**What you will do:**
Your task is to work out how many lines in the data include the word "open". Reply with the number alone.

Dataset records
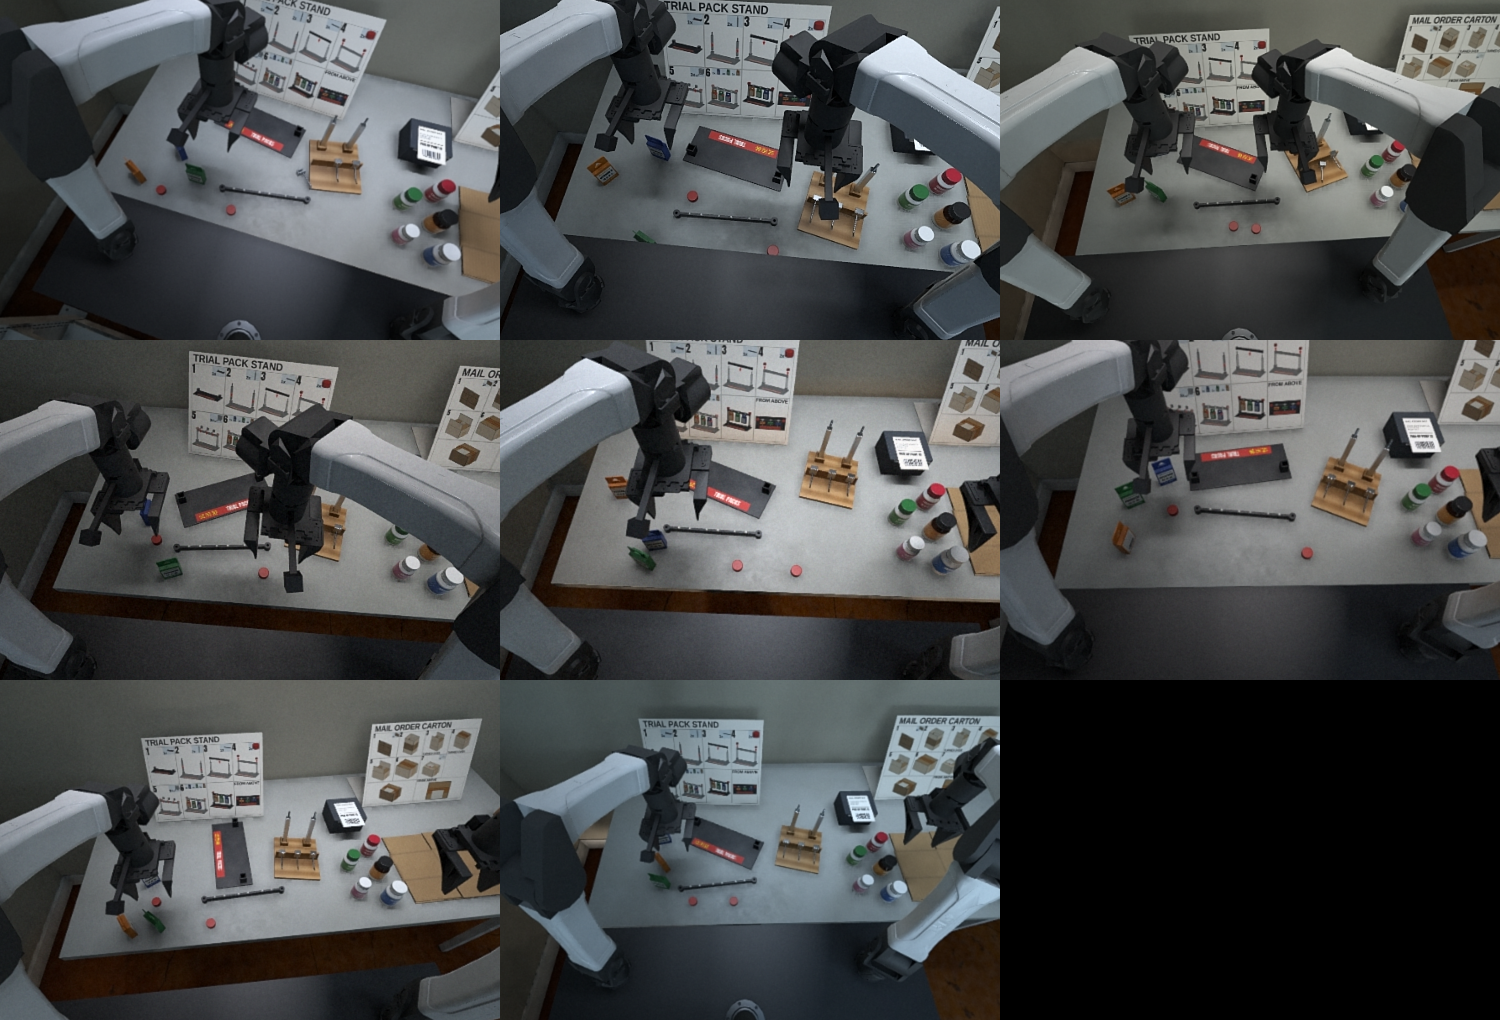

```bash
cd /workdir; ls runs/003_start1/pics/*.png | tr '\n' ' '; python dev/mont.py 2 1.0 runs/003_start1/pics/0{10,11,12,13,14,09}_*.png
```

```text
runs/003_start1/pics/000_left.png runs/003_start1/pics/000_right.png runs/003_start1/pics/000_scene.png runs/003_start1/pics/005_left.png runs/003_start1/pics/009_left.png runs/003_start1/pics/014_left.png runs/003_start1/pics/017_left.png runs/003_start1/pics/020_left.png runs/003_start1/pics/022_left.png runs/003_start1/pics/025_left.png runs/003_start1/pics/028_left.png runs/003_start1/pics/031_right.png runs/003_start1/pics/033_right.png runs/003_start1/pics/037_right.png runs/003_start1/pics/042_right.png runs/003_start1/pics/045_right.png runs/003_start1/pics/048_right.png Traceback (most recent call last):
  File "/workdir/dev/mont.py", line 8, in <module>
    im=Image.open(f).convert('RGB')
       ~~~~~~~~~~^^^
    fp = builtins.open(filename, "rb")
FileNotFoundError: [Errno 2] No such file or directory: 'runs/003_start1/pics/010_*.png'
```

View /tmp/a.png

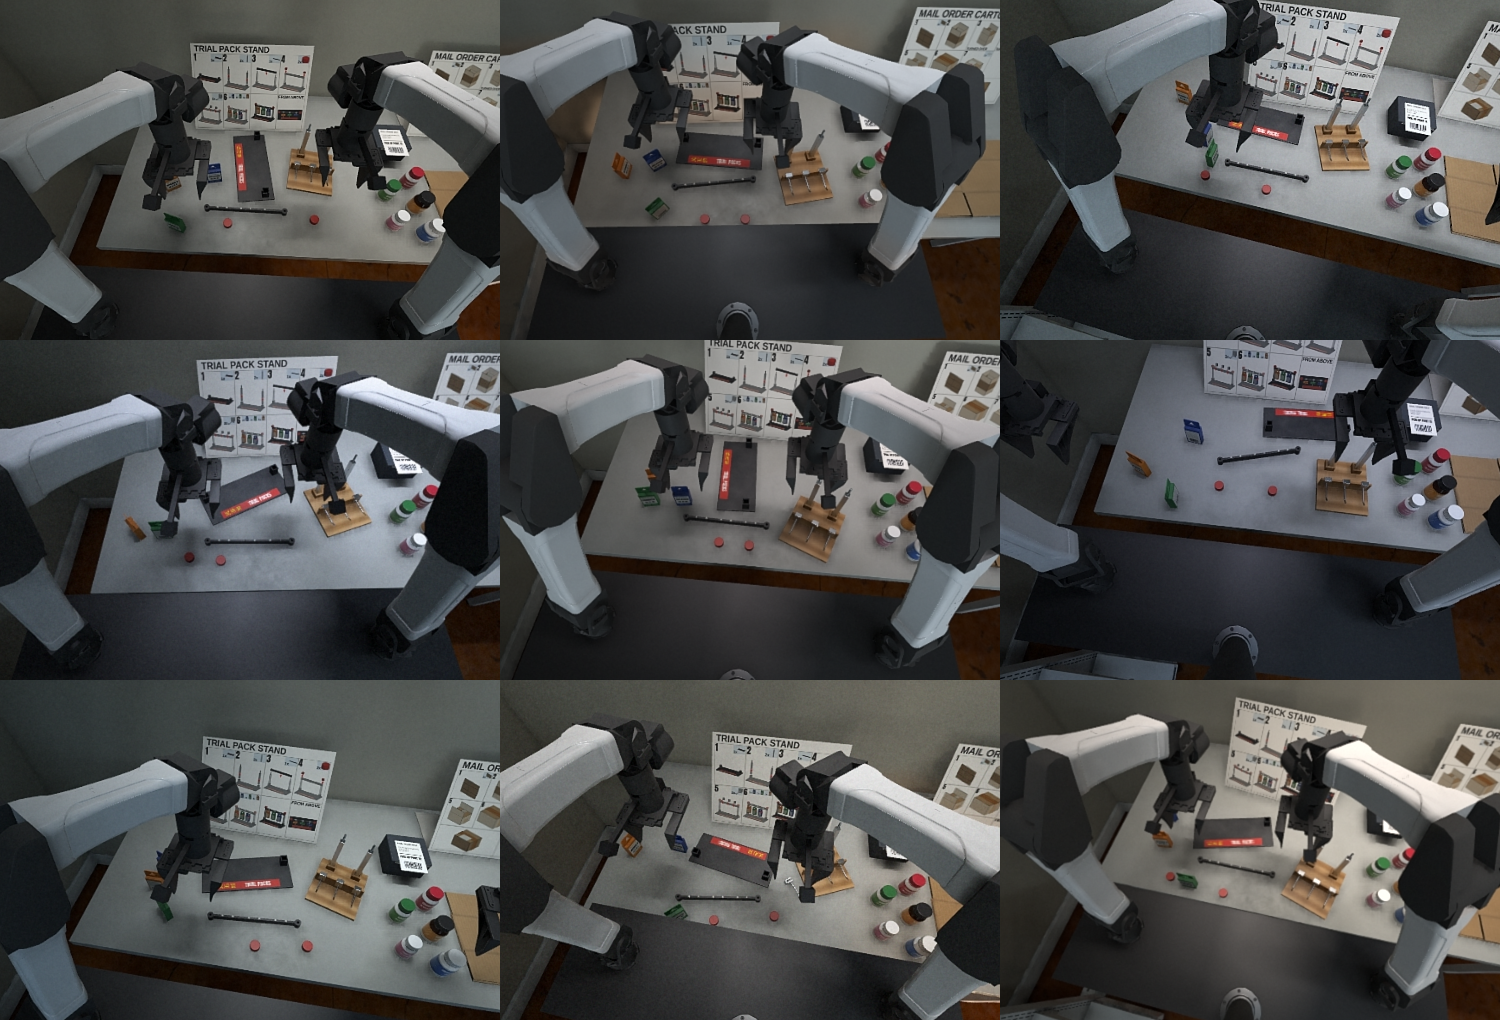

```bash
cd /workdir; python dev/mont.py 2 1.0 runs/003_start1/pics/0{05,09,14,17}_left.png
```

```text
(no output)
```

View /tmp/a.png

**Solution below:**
2